The stat lines match the eye test. Coby White torching the Kings for 27 points in just 18 minutes, with six threes on 75% shooting, is the kind of efficient scoring burst that can break a game open in a hurry. LaMelo Ball adds 20 points, six boards, and eight assists in only 23 minutes, while Moussa Diabaté posts a 17-point, 11-rebound double-double. Malik Monk’s 14 assists help keep the offense humming, and Charlotte’s 40-point third quarter is the exclamation point on a night where nearly everything clicks.

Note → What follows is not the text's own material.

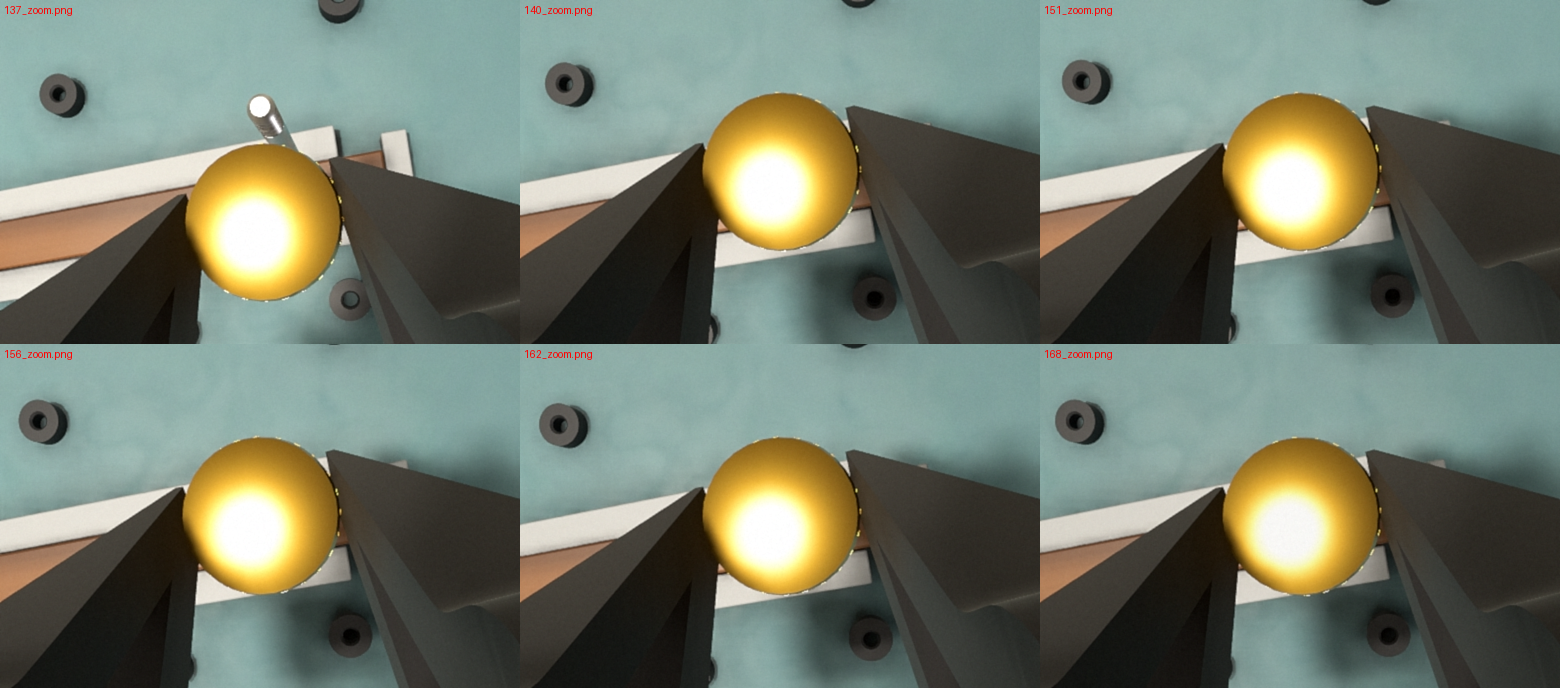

For Sacramento, this is a rough one — not just a loss, but a reminder of how dangerous Charlotte can be when the perimeter shot is falling and the ball movement is crisp. For the Hornets, it’s the kind of blowout that can carry momentum into the next stretch: explosive guard play, multiple secondary creators, and a defense that forces the Kings into a long night chasing shadows. When Charlotte shoots like this and strings together runs, it can put a game away before the opponent knows it’s in trouble.
Turning Point
Charlotte’s 15-0 third-quarter run, capped by B. Miller’s 26-foot three, blows the game wide open and turns a comfortable lead into a rout.
Key Performers
He detonates for 27 points in 18 minutes, hitting six threes and swinging the game with pure shot-making.
He controls the offense, spots shooters all night, and adds six threes of his own in limited minutes.
He cleans the glass and gives Charlotte a double-double presence that keeps possessions alive.
His 14 assists show how easily Charlotte’s offense is humming around him.
He adds scoring punch off the bench and helps sustain the blowout.
Box Score Leaders
| Player | PTS | REB | AST | 3PM | Notable |
|---|---|---|---|---|---|
| Coby White | 27 | 5 | 1 | 6 | 6 3PM75% FG |
| Daeqwon Plowden | 22 | 2 | 1 | 3 | |
| LaMelo Ball | 20 | 6 | 8 | 6 | 6 3PM |
| Moussa Diabaté | 17 | 11 | 2 | 0 | DOUBLE-DOUBLE |
| Malik Monk | 7 | 3 | 14 | 0 | 14 AST |
How Our Predictions Held Up
No prediction data was provided, so there’s nothing to grade here. The one accountability note: this game went exactly where the scoring margin suggested once Charlotte’s shooting avalanche started, and the Hornets thoroughly validated the home blowout script.